I enjoy food shopping in Bangalore.  There are several small independent supermarkets where, by shopping around, I can buy pretty much everything I need.  They are not stylish and choice is limited. The expat telegraph buzzes with news that such and such a place has got a delivery of French Brie or Danish butter.  But most things are available if you know where to look.  Certainly it’s a lot better than China in that regard.

It is also quite chastening to take a stroll in to the local village, Nagenahalli, and see how the locals live.  I frequently visit a local green grocer.  At first, the presence of a white face caused some consternation, but now they are used to me.  For my part I have got over my fixation with perfectly formed vegetables and uniform, smooth skinned fruit.  Here you get produce just as nature creates it, in all shapes and sizes and with blemishes.  It doesn’t alter the taste one jot!   Potatoes, garlic, onions, chilies, capsicums, bitter gourd and okra are always available.  Cauliflowers, courgettes, aubergines, tomatoes, carrots and string beans are usually to be had.  After that? Well don’t hold your breath.  It’s not that other things aren’t available, but they come and go as they should.
Agricultural produce is locally grown and available when in season.  The mango season has just ended, but when they were available they were amazing.

Potentially FDI means that this time next year Nagenahalli could have a Wal-Mart, a Carrefour or a Tesco Express.  I will be able to push my trolley around in luxurious airconditioned aisles groaning with wondrous, foreign imported foods.  Perhaps this village will disappear under piles of superfluous packaging, local farmers will be driven out of business and my village shop will be demolished to make way for a hundred car parking lot.  Perhaps that’s progress.  No doubt there would be a tiny uptick in India’s GDP associated with the retail revolution in Nagenahalli.

Is it patronising and hypocritical of me to want to deny the pleasures of the first world to people here.  Why should they be denied the right to buy South African apples or Dutch lettuces?  And can anyone really hold back the tide of development anyway?

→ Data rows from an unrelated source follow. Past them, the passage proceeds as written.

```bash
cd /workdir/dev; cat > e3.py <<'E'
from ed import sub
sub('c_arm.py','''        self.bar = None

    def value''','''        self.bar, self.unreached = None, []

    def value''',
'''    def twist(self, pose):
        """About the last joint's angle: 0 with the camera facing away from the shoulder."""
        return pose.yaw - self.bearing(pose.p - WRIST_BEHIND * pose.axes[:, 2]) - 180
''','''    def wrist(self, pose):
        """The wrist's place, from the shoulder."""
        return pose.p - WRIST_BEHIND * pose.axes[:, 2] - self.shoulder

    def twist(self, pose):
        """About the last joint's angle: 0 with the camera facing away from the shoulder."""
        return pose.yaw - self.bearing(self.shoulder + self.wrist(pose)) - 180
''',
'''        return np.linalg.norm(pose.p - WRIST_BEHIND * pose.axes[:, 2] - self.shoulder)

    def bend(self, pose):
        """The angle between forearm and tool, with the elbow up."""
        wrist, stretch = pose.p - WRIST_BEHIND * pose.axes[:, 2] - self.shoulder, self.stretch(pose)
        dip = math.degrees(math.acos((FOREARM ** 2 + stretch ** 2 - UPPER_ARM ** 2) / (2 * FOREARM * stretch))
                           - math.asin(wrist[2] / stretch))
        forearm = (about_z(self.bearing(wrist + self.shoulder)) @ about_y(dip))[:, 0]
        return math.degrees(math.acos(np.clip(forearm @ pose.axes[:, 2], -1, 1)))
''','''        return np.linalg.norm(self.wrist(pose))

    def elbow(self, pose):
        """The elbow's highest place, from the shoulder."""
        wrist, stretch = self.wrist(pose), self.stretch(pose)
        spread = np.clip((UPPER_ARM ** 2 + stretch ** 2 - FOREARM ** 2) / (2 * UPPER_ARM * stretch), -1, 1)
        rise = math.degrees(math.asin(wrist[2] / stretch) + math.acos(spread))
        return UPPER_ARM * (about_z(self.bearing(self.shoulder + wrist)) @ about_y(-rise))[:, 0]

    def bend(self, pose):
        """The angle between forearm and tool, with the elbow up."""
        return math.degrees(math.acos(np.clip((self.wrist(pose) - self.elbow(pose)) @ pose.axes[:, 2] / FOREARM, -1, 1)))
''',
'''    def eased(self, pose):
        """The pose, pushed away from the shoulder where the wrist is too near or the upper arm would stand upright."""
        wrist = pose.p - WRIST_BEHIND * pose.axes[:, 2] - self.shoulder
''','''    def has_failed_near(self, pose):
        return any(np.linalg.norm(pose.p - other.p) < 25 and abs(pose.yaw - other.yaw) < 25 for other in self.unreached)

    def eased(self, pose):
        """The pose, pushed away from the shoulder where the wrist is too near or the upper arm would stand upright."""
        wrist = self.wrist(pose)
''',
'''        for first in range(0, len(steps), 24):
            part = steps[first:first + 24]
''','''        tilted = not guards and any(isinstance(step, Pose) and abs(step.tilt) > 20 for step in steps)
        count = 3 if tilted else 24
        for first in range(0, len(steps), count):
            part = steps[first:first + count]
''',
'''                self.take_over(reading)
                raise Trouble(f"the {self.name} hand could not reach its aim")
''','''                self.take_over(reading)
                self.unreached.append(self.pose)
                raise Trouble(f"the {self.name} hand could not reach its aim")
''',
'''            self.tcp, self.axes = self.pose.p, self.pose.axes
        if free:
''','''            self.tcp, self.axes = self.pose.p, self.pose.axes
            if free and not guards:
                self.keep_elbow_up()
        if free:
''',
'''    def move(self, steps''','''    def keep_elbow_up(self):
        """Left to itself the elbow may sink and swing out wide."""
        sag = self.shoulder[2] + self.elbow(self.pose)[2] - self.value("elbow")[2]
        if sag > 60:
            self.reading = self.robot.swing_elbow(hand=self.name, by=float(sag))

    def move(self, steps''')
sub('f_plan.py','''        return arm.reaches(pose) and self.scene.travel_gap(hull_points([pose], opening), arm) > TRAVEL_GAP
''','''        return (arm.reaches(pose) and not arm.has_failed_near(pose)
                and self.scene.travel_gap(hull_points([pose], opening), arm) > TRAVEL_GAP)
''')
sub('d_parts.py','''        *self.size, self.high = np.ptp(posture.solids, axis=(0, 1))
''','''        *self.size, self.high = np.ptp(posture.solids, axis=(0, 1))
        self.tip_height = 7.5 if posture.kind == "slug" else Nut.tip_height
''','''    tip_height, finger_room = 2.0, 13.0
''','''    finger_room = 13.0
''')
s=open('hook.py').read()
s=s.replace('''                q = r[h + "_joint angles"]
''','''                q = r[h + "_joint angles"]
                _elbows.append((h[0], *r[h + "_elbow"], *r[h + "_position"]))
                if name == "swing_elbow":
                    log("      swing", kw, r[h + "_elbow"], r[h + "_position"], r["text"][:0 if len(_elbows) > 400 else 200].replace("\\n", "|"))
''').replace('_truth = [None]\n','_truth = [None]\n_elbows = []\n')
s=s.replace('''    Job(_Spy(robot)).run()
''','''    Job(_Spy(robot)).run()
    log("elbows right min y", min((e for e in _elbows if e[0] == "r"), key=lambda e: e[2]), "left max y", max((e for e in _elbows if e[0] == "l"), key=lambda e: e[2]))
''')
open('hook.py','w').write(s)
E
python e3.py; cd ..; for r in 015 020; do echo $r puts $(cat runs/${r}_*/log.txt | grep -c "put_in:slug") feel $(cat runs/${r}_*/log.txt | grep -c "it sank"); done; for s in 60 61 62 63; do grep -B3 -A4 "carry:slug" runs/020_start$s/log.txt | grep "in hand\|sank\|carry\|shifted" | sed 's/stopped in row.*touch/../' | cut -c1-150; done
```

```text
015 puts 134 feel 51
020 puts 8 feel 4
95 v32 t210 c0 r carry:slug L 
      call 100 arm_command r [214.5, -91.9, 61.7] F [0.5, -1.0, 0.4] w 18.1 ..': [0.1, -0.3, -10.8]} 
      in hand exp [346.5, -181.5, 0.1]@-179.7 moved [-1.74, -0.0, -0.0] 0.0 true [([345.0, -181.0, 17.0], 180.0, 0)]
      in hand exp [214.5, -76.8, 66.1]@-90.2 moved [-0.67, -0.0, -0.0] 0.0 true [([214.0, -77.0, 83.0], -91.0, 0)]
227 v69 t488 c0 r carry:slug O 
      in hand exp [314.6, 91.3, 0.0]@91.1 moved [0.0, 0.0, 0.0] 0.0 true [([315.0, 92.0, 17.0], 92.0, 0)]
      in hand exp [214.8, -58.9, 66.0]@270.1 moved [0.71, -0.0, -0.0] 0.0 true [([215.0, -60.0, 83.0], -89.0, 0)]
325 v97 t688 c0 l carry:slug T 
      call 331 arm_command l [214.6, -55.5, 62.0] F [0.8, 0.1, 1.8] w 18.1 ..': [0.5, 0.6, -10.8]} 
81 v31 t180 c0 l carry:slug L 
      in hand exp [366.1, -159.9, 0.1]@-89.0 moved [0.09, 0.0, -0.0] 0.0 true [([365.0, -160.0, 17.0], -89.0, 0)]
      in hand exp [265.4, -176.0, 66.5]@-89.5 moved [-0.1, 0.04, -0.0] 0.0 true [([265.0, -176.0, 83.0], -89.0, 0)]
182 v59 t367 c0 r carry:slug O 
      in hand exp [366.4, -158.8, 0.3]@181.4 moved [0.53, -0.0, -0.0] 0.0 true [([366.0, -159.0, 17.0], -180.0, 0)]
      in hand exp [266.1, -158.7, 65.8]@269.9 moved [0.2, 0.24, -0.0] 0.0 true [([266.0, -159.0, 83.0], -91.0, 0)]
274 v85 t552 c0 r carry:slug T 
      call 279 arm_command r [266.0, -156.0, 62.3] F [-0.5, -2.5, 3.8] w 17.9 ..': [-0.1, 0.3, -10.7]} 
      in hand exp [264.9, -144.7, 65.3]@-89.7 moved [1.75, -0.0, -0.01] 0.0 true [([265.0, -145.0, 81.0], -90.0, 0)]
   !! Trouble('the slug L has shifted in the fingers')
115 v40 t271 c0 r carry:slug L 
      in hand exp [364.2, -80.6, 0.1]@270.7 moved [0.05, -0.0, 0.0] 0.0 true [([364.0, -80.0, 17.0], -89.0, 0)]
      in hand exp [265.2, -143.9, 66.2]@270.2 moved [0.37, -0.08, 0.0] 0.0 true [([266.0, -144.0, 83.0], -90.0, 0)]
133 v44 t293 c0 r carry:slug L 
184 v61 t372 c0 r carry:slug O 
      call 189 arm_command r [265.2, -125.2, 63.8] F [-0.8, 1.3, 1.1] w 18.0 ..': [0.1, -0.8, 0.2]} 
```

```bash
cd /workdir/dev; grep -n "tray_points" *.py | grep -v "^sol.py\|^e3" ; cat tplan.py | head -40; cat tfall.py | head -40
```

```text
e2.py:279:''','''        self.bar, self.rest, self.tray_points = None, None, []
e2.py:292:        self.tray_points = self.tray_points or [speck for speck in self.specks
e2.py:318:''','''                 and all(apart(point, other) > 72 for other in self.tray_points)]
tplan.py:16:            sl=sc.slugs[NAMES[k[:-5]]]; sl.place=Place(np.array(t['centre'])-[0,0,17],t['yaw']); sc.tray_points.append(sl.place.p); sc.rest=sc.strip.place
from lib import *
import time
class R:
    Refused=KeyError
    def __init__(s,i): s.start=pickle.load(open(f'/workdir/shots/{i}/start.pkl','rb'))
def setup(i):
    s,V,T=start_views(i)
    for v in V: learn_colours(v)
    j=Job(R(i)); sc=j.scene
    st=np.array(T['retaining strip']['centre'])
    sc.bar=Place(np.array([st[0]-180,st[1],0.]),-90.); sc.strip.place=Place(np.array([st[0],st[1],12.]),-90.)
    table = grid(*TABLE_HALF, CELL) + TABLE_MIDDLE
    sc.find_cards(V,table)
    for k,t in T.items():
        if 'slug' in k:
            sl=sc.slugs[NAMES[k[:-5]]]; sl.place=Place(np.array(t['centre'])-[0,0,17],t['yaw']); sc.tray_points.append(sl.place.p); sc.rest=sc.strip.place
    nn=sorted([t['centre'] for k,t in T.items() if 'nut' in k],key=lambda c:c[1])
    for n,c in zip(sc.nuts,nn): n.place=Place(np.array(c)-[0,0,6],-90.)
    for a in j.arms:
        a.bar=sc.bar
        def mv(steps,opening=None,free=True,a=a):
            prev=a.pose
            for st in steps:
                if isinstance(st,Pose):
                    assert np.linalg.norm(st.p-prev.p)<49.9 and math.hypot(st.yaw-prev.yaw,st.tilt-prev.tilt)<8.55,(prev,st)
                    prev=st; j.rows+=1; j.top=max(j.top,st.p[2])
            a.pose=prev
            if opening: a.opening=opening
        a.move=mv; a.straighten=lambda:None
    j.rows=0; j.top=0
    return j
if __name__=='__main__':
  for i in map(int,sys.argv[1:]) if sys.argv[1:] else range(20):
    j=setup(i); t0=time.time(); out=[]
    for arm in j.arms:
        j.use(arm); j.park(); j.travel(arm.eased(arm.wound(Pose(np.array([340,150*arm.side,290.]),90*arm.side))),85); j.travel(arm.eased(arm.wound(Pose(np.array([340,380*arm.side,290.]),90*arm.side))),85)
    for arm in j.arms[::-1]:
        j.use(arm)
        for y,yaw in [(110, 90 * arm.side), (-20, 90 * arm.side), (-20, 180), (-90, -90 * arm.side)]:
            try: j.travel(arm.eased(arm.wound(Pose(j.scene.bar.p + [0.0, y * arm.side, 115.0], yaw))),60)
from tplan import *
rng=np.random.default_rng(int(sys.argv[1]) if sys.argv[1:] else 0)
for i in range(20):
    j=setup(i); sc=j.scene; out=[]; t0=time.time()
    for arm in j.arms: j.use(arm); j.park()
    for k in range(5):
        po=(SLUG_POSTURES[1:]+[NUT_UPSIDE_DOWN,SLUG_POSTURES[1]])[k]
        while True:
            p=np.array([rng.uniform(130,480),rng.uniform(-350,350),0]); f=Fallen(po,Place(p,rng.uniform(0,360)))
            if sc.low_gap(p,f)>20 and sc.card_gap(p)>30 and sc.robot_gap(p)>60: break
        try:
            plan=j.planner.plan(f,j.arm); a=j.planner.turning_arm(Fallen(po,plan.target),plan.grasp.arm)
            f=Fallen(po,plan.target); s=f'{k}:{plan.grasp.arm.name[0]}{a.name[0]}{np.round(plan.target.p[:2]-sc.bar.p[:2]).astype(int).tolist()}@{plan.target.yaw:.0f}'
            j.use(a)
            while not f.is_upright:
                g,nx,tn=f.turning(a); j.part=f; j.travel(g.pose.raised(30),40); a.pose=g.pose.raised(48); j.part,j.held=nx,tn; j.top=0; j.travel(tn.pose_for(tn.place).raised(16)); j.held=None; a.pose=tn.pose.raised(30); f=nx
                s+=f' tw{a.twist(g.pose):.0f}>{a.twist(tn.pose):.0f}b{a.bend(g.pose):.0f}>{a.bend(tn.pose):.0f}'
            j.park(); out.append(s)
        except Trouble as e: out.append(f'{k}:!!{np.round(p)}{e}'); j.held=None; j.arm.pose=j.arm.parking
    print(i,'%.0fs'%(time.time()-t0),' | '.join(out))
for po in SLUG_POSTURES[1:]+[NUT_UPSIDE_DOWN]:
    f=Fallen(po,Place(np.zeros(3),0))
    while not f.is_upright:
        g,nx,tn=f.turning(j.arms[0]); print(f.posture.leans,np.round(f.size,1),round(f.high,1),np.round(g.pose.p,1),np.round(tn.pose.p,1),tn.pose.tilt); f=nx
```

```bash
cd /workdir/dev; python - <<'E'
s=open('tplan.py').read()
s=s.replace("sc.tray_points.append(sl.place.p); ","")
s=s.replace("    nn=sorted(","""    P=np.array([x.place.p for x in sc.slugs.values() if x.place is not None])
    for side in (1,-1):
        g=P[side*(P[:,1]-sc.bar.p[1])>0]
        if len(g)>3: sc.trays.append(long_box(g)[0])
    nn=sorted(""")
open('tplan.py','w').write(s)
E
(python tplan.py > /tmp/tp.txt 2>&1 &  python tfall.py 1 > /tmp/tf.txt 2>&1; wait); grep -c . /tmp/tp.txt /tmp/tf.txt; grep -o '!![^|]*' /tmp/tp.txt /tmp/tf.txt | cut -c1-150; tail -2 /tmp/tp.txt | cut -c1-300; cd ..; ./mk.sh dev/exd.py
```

But here’s another irony.  The people who would benefit from a retail revolution are the same middle classes who eschewed the elections.  The poor people of Nagenahalli don’t want to buy taramasalata or Californian wines.  They don’t need loyalty cards or two-for-one offers on shampoo.  Most toiletries are sold here in single use sachets.  I bet, if anybody were to ask them, they just want jobs, a community and somewhere to sell their meager farm produce.  Now that would be worth voting for!